Note – The version below works great if you are planning on eating puran poli once in a while. But if your family is like mine and cannot do without eating holige at least once every two weeks, here’s what you can change in the recipe to make it healthier and faster –
- Replace the maida (all purpose flour) with whole wheat flour.
- Do not soak the dough in oil. Instead just cover the dough and set it aside.
- Making the filling is the most time-consuming process. So I typically make twice the quantity of the filling and store it in the refrigerator for the short term or the freezer if I am not going to make puran poli within 2-3 days.
For the Stuffing
- 2 cups split Bengal gram (chana dal), rinsed in water
- 2 cups grated jaggery (gur)
- 1/2 teaspoon cardamom seeds, crushed into a fine powder
- a pinch of saffron (kesar), optional
For the dough
- 1-1/2 cups all purpose flour (maida)
- 3 tablespoons ghee (clarified butter)
- pinch of salt
- water as needed
- 1/2 cup oil (olive oil or any other oil you use for home cooking)
- Mix refined flour (maida), salt, ghee and sufficient water (around 1/4 cup) to make a very soft dough. Note: The softness of the puran poli depends on the softness of the dough.
- Pour oil over the dough and let the dough soak in the oil for an hour while you make the stuffing.
- When ready to make puran polis, remove the dough from the oil and knead it till the oil sticking to it is fully absorbed. The remaining oil can be reused for cooking.

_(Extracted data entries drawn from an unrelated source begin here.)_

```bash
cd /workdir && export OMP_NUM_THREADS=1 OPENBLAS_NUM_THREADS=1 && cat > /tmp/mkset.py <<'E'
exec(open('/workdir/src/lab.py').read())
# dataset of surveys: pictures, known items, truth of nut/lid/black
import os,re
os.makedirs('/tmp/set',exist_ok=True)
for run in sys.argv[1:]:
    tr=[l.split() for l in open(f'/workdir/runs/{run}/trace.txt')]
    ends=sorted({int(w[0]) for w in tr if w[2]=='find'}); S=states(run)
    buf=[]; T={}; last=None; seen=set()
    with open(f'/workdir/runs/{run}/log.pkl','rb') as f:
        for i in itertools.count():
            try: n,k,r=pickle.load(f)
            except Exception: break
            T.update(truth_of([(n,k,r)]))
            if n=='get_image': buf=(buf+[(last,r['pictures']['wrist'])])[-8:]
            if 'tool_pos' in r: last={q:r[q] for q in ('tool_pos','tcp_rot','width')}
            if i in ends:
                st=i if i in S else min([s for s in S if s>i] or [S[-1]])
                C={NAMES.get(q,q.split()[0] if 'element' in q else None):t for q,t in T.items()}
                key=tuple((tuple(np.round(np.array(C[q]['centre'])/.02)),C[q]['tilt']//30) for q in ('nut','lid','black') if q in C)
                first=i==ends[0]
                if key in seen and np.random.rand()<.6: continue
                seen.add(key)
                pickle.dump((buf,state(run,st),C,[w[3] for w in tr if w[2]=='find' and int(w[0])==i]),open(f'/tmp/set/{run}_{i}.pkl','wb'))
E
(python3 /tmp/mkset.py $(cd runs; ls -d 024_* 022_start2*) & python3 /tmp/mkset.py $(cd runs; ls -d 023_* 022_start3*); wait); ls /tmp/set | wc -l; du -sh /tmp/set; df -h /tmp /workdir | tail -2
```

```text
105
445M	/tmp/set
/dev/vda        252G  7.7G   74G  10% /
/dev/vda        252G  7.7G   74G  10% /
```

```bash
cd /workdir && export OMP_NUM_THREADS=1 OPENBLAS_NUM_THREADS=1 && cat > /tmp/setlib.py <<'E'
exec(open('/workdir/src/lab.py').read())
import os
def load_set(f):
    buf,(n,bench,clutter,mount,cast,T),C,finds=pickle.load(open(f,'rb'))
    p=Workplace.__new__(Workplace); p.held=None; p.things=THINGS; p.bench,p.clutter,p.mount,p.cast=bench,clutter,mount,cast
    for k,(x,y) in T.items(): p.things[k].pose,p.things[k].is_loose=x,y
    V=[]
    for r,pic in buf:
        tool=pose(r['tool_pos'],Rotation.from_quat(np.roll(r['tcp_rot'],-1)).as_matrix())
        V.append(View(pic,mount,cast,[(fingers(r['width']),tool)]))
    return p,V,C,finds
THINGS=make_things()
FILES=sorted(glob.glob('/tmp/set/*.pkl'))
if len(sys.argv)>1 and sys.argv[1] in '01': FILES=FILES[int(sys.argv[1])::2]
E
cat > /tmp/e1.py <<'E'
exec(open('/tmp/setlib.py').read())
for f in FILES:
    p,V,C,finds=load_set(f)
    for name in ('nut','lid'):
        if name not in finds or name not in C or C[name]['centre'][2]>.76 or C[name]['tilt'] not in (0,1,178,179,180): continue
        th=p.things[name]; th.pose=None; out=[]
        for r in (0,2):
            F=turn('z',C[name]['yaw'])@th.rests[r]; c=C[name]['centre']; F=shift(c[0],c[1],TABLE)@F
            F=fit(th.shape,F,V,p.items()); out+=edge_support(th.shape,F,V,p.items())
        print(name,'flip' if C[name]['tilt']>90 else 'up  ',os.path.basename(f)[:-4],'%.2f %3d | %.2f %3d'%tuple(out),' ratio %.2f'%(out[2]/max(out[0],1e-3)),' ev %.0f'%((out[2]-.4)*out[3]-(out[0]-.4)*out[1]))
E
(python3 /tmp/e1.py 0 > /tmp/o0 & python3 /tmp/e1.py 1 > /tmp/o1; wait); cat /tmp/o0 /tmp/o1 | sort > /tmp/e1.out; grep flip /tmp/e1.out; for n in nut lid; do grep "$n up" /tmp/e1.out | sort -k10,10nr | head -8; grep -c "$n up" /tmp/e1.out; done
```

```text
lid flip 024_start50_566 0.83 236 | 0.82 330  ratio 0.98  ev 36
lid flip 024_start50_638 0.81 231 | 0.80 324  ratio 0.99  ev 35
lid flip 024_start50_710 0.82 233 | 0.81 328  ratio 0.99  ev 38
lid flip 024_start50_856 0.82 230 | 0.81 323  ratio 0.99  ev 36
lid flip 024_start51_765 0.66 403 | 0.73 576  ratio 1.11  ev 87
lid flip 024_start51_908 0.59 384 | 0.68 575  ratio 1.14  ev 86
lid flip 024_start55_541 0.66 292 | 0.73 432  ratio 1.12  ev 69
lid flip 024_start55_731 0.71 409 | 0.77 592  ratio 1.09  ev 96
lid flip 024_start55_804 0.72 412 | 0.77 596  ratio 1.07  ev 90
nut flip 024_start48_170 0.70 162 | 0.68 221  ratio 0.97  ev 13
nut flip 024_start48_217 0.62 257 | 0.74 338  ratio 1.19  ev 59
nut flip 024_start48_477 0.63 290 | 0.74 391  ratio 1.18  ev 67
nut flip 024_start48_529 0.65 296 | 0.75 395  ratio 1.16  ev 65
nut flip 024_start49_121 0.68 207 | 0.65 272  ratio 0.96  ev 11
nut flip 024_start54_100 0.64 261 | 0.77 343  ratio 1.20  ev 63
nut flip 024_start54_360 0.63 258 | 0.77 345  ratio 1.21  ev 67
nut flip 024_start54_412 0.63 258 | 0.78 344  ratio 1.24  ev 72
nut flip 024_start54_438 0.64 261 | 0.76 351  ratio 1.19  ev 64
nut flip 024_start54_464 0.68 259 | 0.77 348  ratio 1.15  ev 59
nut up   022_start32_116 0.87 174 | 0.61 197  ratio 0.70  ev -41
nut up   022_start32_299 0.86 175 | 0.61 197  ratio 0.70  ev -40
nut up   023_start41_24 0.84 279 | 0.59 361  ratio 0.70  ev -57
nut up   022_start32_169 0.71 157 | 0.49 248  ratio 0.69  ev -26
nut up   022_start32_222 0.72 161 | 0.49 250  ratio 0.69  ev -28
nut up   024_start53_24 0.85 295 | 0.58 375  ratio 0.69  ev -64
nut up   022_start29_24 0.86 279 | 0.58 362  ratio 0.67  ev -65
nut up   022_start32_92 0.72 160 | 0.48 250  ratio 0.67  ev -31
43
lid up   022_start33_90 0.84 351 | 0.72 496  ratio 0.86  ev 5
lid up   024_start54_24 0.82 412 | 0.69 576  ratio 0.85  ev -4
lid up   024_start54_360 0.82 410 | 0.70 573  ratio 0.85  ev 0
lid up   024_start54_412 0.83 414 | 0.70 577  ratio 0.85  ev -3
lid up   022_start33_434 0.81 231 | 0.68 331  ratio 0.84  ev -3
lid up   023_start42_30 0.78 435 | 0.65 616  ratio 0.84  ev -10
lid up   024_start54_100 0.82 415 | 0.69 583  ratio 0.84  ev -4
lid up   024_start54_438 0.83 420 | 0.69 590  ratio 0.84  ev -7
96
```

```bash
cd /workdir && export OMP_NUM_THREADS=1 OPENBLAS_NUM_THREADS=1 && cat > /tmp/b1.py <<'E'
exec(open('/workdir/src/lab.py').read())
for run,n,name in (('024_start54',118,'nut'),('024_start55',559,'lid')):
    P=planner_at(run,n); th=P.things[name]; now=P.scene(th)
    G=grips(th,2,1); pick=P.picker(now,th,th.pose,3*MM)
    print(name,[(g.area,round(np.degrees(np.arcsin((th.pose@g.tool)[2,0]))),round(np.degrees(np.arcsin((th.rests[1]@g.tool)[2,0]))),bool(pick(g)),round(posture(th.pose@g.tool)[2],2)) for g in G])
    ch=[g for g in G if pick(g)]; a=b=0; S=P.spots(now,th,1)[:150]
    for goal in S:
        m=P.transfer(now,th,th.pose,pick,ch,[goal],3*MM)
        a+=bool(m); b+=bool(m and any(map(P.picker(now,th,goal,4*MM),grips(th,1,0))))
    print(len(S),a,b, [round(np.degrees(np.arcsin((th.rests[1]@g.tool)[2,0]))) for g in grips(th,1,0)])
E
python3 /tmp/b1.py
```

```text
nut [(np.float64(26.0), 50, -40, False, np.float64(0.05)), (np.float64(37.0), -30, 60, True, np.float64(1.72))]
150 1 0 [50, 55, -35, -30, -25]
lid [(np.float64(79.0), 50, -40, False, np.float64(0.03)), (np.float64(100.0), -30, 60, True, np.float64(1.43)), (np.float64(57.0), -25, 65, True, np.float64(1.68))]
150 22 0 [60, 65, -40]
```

Making the stuffing – Microwave version
- Pressure cook chana dal (about 3 whistles) with 3 1/2 cups of water. Set it aside to cool. Once it has cooled down, open the pressure cooker and use a potato masher to mash the chana dal. [Note – you need the texture of the dal to be fine to be able to roll the puran polis without them tearing]
- In a microwave-safe bowl, add the mashed dal, jaggery, saffron, cardamom powder and mix well.
- Microwave on high uncovered for 4 minutes. Remove the bowl and mix well.
- Microwave again for 2 minutes. Remove the bowl and mix well before putting it back again in the microwave. Repeat this process until the mixture appears dry and can be rolled into a ball. The microwave process takes around 16 minutes total. (Alternatively, this chana dal-jaggery mixture can be cooked over the gas too. Constantly stir the mixture till it appears dry enough to be rolled into balls)
- Leave it uncovered and let it cool for 20 minutes.
Making the stuffing – Instant Pot version
- Add chana dal and 3-1/2 cups of water in the steel insert of Instant Pot. Select “Pressure Cook”. Adjust the time to 30 minutes and set the pressure to high. Cover the Instant Pot lid and lock it. Make sure the vent is at sealing position. Once the vent returns to the venting position, open the Instant Pot lid to check on your chana dal. Use a potato masher to mash the chana dal. [Note – you need the texture of the dal to be fine to be able to roll the puran polis without them tearing]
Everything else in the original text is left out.